Até 2024, as debêntures incentivadas desempenharam papel relevante no financiamento de projetos em setores como energia e transportes. Agora, o escopo foi ampliado para incluir saneamento básico, telecomunicações, mobilidade urbana e infraestrutura social (como educação e saúde), embora as portarias ministeriais que regulamentam a emissão para alguns desses setores ainda estejam pendentes.
Apesar do otimismo em torno do novo marco legal, o mercado ainda aguarda maturação. Em 2024, muitos players permaneceram em compasso de espera diante da necessidade de esclarecimentos técnicos e da regulamentação setorial por parte dos ministérios envolvidos. Além disso, considerando a complexidade e o horizonte de longo prazo dos projetos de infraestrutura, ainda não está totalmente claro como os benefícios fiscais serão aplicados na prática.
“Há dúvidas em relação ao benefício fiscal para as companhias e ao apetite real dos investidores. A verdade é que o mercado ainda não testou o instrumento como um todo”.
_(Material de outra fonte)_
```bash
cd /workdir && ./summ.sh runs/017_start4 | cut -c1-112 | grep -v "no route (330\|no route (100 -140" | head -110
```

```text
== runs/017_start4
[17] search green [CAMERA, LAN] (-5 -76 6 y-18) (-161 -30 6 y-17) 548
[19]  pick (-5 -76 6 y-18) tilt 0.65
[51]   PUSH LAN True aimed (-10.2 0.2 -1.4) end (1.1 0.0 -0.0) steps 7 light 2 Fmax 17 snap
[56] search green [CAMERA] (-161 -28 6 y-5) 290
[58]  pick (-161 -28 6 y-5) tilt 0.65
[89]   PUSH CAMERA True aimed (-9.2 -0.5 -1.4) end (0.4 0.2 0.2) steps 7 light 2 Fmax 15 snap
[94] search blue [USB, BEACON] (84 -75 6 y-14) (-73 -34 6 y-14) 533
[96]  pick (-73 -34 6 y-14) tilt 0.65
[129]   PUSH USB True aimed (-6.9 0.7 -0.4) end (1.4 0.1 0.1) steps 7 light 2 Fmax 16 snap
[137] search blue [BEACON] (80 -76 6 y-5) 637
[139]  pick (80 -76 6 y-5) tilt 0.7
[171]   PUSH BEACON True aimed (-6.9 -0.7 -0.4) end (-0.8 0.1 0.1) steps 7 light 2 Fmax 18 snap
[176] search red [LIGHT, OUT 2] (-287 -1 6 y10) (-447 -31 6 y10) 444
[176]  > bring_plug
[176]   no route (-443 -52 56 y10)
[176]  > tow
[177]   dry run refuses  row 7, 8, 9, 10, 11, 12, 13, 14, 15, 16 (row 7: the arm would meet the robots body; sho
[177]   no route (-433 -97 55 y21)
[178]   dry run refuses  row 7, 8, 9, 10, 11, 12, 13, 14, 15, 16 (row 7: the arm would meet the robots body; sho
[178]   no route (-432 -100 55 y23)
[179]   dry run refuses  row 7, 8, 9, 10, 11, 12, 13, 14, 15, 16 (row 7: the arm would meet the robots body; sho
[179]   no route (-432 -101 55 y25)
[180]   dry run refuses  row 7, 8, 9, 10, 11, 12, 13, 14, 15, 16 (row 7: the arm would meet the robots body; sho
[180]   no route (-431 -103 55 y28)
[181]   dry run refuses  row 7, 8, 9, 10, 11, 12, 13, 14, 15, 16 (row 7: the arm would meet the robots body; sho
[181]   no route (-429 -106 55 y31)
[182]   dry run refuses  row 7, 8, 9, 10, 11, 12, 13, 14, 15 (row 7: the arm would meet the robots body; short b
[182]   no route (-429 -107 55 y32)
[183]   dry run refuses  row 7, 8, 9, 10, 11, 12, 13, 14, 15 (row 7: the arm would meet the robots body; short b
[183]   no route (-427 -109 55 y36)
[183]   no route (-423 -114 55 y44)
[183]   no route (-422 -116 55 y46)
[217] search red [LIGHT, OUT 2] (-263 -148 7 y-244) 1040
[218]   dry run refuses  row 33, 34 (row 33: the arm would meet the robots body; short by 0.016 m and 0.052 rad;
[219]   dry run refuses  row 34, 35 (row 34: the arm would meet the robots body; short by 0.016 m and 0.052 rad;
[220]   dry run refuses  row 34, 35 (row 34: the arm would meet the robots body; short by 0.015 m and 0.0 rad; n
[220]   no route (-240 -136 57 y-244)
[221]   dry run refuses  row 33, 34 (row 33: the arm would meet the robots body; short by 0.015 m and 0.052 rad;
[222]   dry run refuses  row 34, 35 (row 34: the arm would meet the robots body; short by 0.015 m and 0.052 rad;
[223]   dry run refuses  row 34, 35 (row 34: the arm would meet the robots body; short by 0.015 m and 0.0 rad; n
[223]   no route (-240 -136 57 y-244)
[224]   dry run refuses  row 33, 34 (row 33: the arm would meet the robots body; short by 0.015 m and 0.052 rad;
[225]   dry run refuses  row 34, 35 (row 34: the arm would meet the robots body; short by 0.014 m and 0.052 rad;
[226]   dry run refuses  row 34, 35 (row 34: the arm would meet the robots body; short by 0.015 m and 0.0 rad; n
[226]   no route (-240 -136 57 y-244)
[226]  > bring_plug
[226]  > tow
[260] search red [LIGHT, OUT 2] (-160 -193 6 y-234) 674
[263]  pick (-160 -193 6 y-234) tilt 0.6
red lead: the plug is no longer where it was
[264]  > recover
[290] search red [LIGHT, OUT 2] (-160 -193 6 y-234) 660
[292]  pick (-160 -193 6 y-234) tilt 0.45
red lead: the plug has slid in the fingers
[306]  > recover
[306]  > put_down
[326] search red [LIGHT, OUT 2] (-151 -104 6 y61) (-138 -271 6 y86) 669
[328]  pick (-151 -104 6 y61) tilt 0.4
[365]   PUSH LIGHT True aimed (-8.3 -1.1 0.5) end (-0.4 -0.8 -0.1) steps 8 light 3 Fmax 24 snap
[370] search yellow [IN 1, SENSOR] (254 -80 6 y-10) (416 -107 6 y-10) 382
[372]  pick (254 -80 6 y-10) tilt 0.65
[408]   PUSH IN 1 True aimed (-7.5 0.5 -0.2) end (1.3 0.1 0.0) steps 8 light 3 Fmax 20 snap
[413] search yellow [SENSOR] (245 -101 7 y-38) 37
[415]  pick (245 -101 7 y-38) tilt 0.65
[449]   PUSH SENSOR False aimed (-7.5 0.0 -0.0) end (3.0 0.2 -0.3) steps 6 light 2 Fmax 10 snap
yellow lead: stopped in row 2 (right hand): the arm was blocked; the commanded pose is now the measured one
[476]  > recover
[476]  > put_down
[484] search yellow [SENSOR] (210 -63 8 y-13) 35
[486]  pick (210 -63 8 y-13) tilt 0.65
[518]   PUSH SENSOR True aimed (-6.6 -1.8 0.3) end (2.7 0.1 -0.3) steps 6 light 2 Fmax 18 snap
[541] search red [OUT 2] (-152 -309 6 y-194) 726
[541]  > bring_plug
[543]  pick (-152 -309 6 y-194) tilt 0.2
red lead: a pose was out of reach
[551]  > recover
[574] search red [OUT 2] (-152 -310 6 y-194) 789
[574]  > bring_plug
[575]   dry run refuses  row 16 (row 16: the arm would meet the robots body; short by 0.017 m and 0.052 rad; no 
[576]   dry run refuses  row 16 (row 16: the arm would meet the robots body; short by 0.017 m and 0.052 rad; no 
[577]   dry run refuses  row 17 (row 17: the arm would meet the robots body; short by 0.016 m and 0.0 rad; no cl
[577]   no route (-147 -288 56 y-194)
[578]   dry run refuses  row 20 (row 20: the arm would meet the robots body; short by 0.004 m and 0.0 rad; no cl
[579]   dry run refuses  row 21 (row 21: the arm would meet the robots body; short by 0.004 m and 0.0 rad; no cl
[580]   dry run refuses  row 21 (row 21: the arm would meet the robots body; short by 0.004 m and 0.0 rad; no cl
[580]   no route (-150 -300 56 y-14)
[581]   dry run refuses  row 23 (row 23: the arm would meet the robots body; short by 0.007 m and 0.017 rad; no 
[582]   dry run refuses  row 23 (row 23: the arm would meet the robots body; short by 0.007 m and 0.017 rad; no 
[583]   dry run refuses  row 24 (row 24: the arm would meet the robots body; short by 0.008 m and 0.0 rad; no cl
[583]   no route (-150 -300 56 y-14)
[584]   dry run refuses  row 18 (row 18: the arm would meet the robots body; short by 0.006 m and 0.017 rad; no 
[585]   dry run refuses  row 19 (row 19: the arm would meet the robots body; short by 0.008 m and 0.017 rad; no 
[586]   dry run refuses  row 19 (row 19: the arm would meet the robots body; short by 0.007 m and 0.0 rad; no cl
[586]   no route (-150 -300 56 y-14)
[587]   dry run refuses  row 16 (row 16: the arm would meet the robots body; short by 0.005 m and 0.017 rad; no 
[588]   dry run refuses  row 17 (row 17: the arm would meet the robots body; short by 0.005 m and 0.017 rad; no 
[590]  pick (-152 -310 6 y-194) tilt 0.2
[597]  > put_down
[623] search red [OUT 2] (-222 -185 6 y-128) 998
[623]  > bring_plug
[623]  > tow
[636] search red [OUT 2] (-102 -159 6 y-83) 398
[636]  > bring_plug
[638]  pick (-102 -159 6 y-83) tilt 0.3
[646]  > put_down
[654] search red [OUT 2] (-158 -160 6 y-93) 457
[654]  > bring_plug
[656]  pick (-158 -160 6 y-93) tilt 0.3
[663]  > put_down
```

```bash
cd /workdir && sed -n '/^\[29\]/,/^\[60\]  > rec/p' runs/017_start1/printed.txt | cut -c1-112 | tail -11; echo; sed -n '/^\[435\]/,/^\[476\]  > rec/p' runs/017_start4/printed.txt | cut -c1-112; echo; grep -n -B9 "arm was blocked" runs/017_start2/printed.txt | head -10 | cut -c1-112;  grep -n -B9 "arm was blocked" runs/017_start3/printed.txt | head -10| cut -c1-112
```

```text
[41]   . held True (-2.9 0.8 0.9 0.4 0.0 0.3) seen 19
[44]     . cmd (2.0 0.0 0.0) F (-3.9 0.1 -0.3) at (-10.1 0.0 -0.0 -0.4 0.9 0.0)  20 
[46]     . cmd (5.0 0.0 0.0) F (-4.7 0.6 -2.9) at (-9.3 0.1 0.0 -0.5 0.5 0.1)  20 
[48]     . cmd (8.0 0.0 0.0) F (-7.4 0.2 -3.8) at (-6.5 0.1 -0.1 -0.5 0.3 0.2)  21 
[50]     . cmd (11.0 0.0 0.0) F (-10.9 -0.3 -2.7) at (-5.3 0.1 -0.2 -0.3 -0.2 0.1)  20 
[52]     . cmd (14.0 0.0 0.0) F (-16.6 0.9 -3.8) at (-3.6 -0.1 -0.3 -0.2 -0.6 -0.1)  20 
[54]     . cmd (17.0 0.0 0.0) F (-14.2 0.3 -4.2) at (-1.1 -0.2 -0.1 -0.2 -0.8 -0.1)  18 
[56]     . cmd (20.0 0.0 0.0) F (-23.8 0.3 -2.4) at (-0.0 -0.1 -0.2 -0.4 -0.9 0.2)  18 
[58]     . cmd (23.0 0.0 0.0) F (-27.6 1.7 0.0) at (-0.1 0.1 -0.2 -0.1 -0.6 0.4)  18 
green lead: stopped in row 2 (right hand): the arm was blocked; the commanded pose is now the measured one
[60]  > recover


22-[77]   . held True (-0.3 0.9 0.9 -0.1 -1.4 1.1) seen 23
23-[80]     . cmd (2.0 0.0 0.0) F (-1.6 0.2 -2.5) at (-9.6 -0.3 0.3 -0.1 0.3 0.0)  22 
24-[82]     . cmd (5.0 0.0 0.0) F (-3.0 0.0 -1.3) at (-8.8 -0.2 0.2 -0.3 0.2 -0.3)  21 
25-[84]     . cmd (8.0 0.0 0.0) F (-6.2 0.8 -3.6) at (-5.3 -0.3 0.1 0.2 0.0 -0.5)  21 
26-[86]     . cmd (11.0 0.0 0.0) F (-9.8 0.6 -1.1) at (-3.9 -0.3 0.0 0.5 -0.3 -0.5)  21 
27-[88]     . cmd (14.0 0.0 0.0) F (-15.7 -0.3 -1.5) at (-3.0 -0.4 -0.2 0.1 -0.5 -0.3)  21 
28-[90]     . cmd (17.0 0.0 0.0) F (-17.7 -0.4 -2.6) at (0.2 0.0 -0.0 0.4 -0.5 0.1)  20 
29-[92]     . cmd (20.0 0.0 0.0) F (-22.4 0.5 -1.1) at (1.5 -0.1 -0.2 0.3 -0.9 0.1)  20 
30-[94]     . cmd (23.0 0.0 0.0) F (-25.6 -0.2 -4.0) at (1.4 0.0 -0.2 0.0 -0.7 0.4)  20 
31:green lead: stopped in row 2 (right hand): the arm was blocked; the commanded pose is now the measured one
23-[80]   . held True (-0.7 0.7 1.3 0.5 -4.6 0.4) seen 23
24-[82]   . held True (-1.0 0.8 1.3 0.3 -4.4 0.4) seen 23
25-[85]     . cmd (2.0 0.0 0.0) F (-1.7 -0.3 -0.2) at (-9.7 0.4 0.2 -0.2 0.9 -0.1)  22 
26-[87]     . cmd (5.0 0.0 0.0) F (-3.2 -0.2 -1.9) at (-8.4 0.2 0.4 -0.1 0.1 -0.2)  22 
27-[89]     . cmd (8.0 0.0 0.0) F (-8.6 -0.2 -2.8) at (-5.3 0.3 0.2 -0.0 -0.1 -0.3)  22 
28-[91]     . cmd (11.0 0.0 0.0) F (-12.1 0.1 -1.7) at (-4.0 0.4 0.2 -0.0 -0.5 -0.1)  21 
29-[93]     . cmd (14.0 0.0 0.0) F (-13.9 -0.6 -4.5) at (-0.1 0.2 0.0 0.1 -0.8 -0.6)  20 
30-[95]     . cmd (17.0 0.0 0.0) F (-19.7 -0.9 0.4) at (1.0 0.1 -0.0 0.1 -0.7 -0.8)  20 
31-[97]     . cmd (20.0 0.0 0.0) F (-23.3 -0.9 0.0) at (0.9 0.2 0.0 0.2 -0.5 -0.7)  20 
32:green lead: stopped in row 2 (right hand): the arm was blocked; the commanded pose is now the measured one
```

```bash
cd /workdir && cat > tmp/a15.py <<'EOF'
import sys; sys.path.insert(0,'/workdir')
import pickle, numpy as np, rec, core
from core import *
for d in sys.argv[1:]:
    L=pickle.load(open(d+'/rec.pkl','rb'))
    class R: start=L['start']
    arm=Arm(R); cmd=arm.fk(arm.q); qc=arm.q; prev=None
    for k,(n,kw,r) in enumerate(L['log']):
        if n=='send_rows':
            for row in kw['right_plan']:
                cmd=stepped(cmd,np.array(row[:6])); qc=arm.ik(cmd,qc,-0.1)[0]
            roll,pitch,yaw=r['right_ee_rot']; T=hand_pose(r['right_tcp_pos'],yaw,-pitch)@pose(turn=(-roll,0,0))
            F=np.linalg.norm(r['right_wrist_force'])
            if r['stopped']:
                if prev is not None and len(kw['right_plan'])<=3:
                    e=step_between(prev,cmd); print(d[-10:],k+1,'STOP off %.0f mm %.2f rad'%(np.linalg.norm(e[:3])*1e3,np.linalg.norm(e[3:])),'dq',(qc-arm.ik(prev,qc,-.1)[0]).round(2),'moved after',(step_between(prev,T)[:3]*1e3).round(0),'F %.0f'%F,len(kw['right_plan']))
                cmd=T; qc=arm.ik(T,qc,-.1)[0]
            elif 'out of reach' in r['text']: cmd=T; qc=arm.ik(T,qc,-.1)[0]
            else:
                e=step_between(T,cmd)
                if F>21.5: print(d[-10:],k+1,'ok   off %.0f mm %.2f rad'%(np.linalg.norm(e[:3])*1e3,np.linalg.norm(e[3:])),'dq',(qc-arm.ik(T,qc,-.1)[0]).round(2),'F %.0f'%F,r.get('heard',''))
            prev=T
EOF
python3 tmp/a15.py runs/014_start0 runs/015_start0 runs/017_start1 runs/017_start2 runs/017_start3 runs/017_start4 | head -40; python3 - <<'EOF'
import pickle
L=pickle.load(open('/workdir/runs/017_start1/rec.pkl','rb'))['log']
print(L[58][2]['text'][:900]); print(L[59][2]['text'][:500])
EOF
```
Ainda assim, o momento é considerado promissor. O mercado de capitais brasileiro iniciou 2025 em ritmo forte: segundo a Anbima, o volume captado no primeiro trimestre foi de R$152,3 bilhões, um crescimento de 12% em relação ao mesmo período de 2024. A renda fixa liderou as emissões, com R$142,6 bilhões, enquanto a renda variável registrou apenas uma operação, da Caixa Seguridade, no valor de R$1,2 bilhão.
Entre os instrumentos de renda fixa, as debêntures continuam na liderança, com R$103,8 bilhões emitidos em 126 operações - um aumento expressivo em relação aos R$72 bilhões do primeiro trimestre de 2024 e quase o triplo dos R$37 bilhões registrados no mesmo período de 2023. Desse total, 45% referem-se às debêntures incentivadas, ante 28% em 2024 e apenas 12% no início de 2023.
No recorte específico da infraestrutura, os dados também são históricos: em 2024, o setor captou R$177 bilhões via debêntures, superando os R$136,7 bilhões de 2023. O avanço de quase 30% consolida o papel estratégico desse instrumento no financiamento de longo prazo e sinaliza a entrada em uma nova fase, com maior participação de emissores qualificados e arcabouço regulatório mais robusto.
O perfil dos investidores também vem se transformando. Hoje, os fundos de investimento representam quase metade do estoque de debêntures voltadas a projetos de infraestrutura, com crescimento superior a 50% desde 2018. A migração da pessoa física para o investidor profissional tem contribuído para a sofisticação do mercado. Fundos de pensão, no entanto, ainda são pouco representativos nesse segmento em razão de entraves regulatórios e da concorrência com títulos públicos isentos de imposto e de menor risco.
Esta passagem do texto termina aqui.